On a recent Wednesday morning, a hospital in Portland, Ore., paged Dr. Christina Milano, a family physician, to notify her that one of her patients was in the emergency room. Within a half-hour, another hospital called when the same patient showed up in its ER.

Not long ago, Milano might never have heard about those episodes. But during the past year, clinics, hospitals, county health departments, mental health agencies and other providers across Oregon have made unprecedented efforts to work together to identify patients with heavy ER and inpatient use and offer them health coaching, behavioral health support, pharmacists’ help and timely preventive care through patient-centered medical homes. Now Milano has her patient, who had been visiting ERs up to a dozen times a week, working intensively with a clinic-based social worker.

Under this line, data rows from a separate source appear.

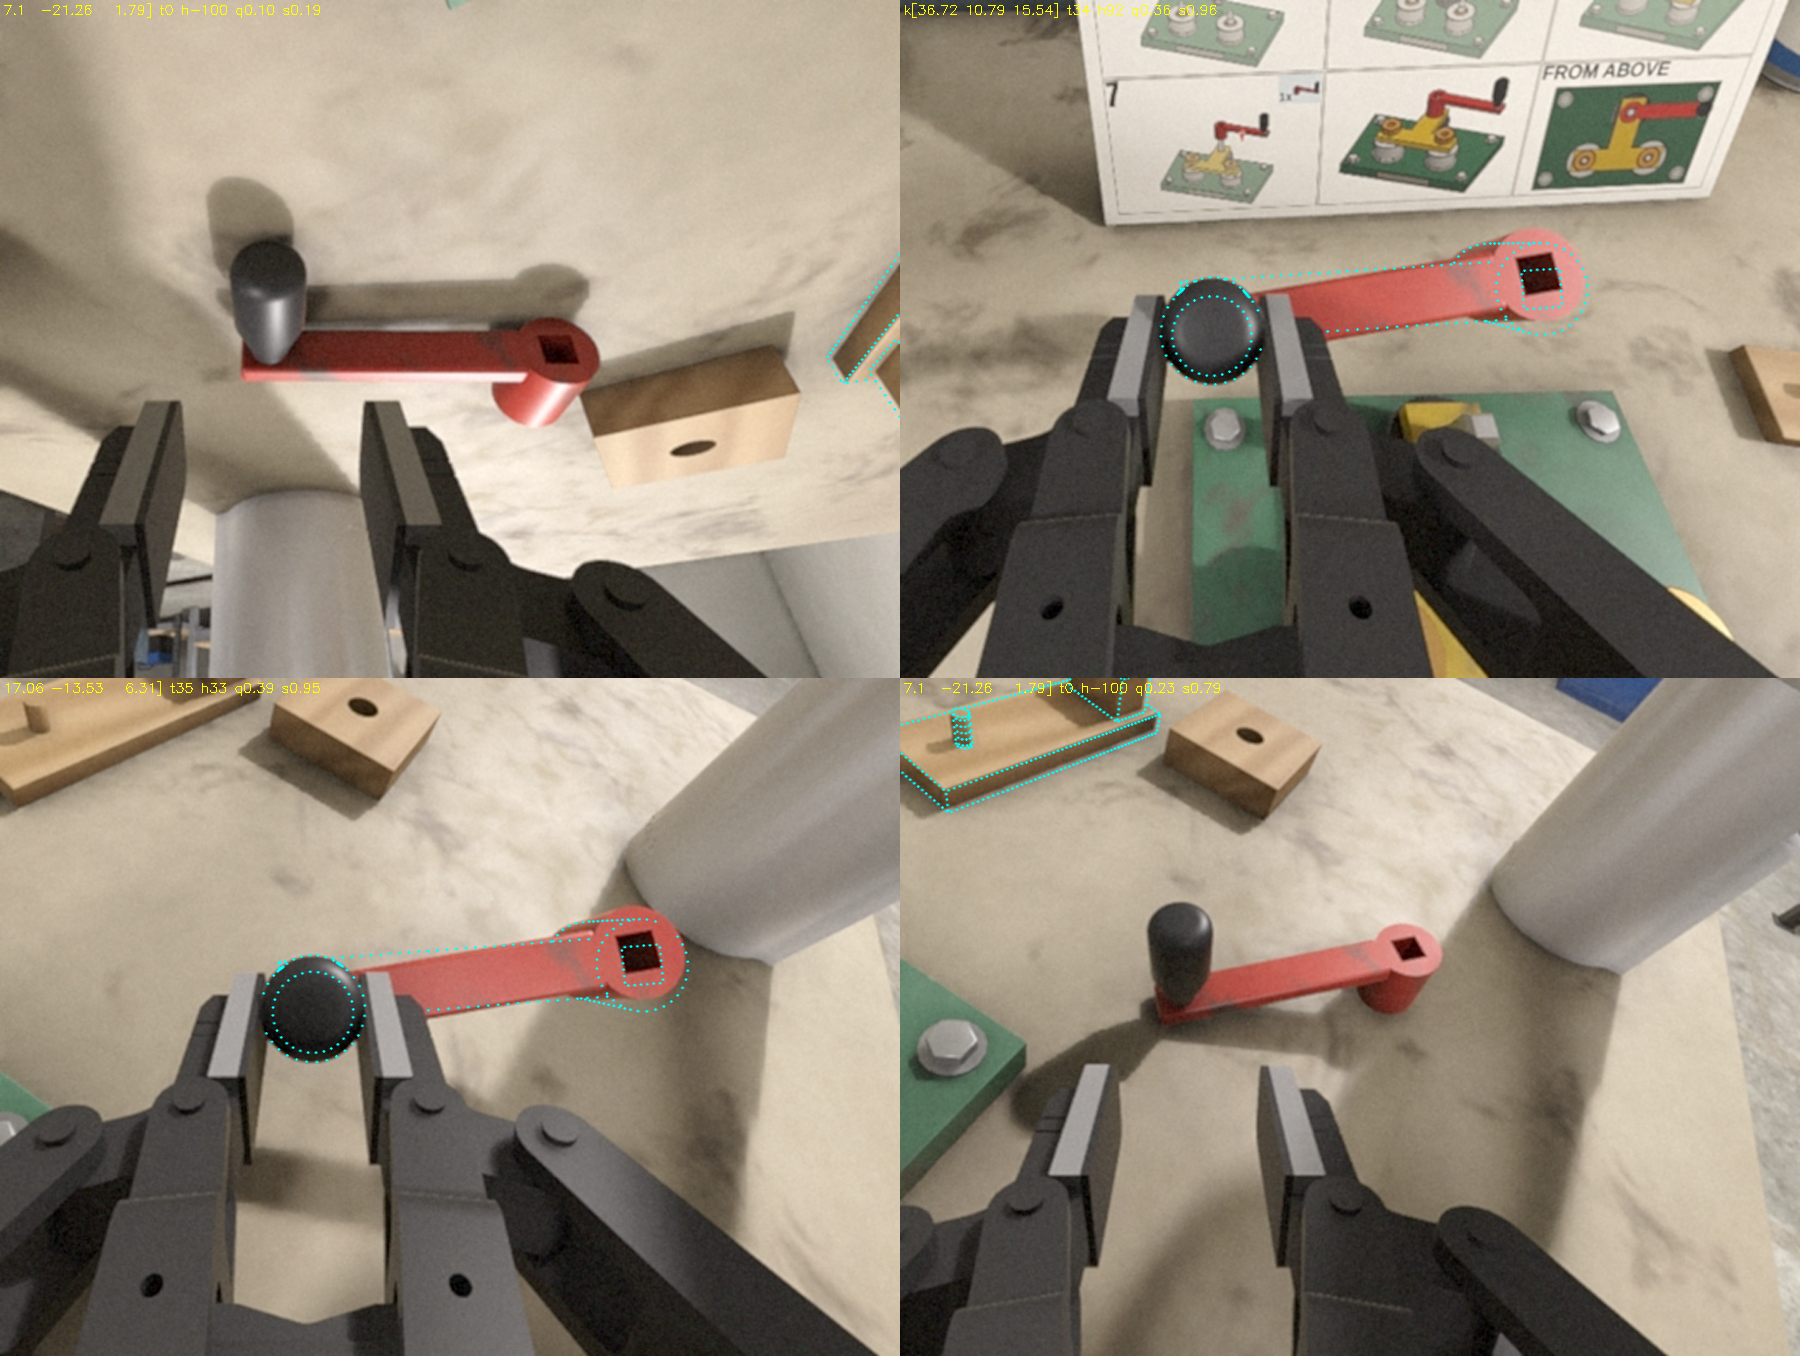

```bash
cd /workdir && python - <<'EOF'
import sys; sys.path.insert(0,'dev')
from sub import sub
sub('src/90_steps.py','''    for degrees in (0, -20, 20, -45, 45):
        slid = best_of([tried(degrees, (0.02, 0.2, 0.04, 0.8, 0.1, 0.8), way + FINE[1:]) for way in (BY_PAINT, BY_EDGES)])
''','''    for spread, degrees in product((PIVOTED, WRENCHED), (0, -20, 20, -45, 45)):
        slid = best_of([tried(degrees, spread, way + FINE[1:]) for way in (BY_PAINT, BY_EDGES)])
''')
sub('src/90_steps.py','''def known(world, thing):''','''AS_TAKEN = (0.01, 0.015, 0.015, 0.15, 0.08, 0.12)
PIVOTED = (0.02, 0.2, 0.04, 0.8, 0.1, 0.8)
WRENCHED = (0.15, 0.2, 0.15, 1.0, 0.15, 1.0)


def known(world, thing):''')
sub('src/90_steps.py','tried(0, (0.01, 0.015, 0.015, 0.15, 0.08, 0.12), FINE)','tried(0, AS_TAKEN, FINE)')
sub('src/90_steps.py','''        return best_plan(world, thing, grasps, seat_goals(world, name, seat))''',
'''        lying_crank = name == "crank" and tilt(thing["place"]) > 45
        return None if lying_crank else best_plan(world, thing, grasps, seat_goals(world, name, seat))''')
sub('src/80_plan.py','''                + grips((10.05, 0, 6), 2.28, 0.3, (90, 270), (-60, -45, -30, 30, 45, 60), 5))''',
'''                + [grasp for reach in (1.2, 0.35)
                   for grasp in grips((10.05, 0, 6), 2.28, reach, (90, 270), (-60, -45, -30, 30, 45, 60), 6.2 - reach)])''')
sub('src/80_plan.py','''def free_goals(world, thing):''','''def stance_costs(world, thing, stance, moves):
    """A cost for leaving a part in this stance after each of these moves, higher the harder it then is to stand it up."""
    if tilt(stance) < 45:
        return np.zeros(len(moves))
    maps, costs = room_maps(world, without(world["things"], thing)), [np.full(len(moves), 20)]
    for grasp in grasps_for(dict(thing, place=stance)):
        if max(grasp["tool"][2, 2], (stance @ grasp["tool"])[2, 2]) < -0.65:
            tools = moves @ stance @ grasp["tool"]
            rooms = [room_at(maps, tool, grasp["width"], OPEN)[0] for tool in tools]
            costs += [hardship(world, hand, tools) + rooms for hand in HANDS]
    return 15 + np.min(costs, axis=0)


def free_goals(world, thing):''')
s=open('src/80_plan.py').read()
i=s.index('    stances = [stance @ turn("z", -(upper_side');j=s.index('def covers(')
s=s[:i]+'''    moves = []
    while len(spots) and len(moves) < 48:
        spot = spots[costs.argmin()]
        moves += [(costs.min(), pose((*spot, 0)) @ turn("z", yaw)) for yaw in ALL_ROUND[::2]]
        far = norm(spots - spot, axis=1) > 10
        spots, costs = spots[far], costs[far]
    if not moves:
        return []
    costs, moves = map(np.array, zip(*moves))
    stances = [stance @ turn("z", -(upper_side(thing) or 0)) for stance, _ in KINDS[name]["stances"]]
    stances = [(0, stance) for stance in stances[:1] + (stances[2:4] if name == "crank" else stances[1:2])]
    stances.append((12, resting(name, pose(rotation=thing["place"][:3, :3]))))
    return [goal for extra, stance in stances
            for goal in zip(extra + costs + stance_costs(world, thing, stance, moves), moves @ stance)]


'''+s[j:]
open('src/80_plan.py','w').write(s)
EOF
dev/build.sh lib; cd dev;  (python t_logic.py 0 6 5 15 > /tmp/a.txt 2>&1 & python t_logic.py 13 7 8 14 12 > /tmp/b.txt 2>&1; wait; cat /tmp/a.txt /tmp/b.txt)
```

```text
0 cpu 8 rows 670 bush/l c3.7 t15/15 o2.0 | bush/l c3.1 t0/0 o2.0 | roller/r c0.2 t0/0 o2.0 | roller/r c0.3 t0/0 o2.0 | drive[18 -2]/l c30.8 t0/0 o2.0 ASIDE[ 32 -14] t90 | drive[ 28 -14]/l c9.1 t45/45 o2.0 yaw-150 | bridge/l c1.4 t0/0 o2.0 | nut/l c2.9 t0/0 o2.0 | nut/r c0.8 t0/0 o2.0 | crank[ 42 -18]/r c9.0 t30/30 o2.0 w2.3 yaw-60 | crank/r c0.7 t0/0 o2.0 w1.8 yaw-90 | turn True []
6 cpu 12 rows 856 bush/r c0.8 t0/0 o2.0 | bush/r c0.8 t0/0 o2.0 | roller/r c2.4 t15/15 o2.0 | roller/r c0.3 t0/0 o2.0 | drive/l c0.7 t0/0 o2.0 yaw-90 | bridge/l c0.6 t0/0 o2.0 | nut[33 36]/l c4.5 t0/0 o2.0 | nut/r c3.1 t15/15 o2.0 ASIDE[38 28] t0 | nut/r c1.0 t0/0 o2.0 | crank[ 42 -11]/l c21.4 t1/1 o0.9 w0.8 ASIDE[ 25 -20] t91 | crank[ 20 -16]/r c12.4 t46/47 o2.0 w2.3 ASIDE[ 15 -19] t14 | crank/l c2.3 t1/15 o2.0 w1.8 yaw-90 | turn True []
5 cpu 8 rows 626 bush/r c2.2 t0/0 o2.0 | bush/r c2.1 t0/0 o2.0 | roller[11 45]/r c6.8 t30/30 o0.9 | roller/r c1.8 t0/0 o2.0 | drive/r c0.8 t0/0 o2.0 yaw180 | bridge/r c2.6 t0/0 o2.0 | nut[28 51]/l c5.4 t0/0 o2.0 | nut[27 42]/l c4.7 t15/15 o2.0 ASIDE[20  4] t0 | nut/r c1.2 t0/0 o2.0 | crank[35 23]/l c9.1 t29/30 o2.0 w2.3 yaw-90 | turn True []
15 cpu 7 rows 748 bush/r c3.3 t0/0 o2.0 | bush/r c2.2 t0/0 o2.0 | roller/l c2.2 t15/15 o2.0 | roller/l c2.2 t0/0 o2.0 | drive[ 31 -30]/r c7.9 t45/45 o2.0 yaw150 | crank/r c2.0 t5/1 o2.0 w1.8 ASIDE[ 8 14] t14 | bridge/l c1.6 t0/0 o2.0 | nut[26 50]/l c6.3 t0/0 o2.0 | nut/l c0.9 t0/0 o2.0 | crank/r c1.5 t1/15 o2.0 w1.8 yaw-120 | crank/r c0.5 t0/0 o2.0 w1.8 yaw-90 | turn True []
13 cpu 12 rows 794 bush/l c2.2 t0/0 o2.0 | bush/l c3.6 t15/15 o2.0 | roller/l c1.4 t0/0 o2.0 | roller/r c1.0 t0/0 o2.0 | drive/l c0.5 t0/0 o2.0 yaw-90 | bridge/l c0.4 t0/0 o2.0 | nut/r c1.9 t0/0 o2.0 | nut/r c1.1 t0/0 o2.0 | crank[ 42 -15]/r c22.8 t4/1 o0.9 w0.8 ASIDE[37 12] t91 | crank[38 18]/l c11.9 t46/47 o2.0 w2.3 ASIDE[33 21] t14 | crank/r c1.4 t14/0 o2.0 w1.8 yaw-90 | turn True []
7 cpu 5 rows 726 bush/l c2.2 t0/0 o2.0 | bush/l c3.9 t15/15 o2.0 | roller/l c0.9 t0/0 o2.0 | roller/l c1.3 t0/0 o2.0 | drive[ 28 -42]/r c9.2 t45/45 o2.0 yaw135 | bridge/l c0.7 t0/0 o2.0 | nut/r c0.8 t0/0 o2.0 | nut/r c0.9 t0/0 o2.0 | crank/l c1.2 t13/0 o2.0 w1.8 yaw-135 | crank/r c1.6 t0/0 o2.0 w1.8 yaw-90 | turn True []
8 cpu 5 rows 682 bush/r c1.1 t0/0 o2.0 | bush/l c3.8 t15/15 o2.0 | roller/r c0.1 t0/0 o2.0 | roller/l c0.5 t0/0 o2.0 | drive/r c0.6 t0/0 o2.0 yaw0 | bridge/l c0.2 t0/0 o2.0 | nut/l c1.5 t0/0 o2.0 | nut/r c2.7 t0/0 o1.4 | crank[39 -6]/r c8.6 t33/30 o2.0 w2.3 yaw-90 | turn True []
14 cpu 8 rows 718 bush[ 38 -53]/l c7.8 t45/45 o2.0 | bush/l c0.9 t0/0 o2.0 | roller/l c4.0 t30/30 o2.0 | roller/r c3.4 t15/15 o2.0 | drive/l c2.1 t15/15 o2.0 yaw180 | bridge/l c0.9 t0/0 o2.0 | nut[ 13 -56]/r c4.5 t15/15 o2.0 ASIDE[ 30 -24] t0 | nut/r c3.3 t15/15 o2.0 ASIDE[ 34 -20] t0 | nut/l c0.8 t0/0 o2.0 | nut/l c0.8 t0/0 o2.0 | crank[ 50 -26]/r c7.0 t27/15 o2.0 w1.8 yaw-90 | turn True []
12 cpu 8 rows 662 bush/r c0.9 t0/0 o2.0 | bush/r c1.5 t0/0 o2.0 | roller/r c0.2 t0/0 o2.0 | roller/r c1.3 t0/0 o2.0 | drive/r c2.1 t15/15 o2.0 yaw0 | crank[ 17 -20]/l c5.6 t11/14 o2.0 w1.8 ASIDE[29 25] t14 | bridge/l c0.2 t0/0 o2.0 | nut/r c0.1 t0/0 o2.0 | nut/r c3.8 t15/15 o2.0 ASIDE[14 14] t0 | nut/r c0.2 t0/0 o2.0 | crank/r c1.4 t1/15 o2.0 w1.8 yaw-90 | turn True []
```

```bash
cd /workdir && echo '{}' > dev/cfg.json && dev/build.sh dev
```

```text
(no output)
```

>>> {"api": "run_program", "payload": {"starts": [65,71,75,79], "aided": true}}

Oregon policymakers and providers are pioneering an ambitious reform model based on coordinated-care organizations, or CCOs, which bring together previously unaffiliated hospitals, physician groups, mental health agencies and others under a single contract.  These new CCOs, some for-profit and some not-for-profit, will be responsible for providing nearly the full range of health services—medical, dental, psychiatric, addiction treatment, case management—for 627,000 people covered by Medicaid in Oregon.

Oregon’s move tests a key tenet of the federal Affordable Care Act: the notion that locally organized Accountable Care Organizations will pave the way to lower cost, higher quality medicine. And that has put the state in the national spotlight. Full article at ModernHealthcare.com (September 2013)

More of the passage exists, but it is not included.